As discoverability becomes an issue on the platform, developers will need to rely more heavily on social contexts to drive retention and installs. Games that are able to integrate social interactions smartly will be the winners.

Conclusions

Instant Games are still in their infancy, but the marketplace is maturing very quickly. Within a year, there already has been big shifts in what games work on the platform. Many games that were big on the platform a year ago are no longer (Galaga, Space Invaders, PAC-Man), and plenty of new hits have moved up the charts within the last months (Snake Mania, Cookie Crush).

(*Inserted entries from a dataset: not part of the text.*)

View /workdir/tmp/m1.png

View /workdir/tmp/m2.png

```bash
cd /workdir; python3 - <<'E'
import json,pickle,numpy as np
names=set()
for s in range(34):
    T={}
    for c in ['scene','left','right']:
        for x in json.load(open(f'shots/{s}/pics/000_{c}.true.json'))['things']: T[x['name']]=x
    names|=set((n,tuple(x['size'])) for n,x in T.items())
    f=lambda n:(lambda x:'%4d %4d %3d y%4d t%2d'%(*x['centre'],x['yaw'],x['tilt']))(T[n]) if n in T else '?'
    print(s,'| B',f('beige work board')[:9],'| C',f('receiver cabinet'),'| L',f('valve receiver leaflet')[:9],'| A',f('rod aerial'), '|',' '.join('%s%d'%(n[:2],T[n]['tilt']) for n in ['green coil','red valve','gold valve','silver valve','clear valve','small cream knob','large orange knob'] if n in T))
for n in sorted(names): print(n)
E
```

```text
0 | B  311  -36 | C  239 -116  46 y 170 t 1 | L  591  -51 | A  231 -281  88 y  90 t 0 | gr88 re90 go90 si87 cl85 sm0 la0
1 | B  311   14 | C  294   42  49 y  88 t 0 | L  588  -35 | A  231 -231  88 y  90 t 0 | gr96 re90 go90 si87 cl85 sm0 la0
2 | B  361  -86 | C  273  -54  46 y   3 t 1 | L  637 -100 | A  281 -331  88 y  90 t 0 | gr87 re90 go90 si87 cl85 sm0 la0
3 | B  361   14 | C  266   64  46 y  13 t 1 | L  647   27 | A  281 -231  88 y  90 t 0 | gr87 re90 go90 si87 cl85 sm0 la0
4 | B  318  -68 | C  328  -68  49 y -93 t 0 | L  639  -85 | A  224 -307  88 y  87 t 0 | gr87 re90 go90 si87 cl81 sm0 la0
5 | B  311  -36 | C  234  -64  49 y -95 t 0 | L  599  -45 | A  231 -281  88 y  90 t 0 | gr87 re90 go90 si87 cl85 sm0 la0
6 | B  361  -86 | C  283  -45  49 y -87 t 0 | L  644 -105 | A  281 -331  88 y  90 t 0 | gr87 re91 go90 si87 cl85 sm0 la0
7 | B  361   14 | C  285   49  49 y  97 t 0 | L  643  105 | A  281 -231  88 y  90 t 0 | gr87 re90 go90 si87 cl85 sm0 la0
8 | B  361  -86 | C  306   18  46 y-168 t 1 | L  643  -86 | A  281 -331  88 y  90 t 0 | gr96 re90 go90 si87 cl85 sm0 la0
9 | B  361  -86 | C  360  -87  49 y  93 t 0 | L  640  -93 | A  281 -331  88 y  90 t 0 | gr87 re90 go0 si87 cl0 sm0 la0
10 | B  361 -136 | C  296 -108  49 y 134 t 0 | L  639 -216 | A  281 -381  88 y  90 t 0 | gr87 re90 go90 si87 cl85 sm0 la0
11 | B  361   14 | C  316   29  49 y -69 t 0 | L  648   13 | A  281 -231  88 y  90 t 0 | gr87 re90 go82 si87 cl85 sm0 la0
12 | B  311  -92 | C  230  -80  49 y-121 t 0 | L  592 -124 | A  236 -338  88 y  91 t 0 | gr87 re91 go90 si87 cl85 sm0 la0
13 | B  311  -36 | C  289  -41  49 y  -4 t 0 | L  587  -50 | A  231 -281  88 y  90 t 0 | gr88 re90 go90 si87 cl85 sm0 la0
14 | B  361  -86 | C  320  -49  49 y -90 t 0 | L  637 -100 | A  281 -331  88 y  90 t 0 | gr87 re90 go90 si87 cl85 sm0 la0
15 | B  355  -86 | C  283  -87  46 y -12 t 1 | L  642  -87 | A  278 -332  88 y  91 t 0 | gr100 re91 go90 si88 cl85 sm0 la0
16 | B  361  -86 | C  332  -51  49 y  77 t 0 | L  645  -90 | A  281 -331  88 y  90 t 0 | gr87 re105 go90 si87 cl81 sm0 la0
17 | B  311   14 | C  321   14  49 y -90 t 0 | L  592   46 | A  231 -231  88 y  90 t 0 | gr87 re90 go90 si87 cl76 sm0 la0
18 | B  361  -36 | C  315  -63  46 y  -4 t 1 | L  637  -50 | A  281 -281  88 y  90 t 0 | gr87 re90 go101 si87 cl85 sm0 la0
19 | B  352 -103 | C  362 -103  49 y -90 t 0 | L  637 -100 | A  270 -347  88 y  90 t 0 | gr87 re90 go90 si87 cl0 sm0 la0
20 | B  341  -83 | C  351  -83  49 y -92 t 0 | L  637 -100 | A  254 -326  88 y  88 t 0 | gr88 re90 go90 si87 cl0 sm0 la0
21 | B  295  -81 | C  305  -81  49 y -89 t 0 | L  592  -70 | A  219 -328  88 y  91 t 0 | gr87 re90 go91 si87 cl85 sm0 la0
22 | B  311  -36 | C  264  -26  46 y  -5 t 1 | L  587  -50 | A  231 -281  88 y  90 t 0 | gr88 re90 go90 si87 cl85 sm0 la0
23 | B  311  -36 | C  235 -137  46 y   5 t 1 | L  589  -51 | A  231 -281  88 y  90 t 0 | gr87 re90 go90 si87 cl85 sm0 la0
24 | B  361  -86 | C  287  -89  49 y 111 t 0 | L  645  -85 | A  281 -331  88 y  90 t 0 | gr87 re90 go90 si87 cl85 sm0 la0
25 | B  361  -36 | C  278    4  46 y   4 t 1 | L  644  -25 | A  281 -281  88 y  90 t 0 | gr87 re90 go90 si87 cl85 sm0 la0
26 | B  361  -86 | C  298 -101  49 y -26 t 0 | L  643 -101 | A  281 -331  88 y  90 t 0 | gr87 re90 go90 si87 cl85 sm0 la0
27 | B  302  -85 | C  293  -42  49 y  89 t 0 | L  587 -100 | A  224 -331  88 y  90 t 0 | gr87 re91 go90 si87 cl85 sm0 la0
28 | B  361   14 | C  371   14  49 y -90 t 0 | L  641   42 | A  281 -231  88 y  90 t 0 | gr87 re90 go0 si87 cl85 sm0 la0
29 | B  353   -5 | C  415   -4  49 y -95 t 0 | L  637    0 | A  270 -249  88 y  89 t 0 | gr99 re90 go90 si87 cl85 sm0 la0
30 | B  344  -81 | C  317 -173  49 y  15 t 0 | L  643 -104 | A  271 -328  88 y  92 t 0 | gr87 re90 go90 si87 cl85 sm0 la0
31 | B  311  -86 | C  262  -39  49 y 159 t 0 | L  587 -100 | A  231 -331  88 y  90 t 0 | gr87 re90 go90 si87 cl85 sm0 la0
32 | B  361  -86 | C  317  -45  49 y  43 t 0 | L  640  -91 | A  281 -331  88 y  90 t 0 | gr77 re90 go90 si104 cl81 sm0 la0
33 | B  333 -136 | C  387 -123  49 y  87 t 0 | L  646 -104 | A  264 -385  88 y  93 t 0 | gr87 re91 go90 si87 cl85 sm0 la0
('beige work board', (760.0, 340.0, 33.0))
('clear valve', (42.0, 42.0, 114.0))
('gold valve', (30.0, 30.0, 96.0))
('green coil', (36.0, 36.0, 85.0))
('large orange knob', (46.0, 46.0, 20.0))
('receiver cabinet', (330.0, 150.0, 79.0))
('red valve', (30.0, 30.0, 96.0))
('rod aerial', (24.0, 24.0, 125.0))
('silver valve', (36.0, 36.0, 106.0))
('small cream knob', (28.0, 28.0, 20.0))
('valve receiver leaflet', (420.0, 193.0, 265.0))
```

Instant Games games will be the “Wild West” for some time. As more developers join the fray and discoverability becomes an issue, the games’ design will need move towards making social-focused games on the platform. My recommendations for anyone looking to join the messenger gaming market:

    • This isn’t about UA for your mobile game: Instant Games is a platform on its own and can be a viable business model. Work with the platform holders and build an audience on messenger, don’t think of it as a new way to acquire users.
    • Retention isn’t easy: Without the install, its hard to stay relevant to your players. You have to stay on the player’s mind and drive social interactions to stay relevant.
    • Design for a useful Bot & a variety of Social Channels: Bots and social contexts are the only way to drive players back to your game, so create lots of ways your friends can work together and ensure your bot stays useful.
    • Don’t let social interactions get in the way of engagement: While social interactions are useful for pulling players back, don’t use social interactions to pace players. Don’t make players wait for their friends to play the game.
    • Social interactions between friends is where to focus: Despite many games success so far focusing on strangers, as the platform becomes more competitive the area to focus will be on strong social interactions between friends. This channel will drive sustained retention and engagement.

I’m really looking forward to the year ahead for messaging games – it’s going to be a wild one. I can assure you one thing for those who are building messenger games: It won’t be boring.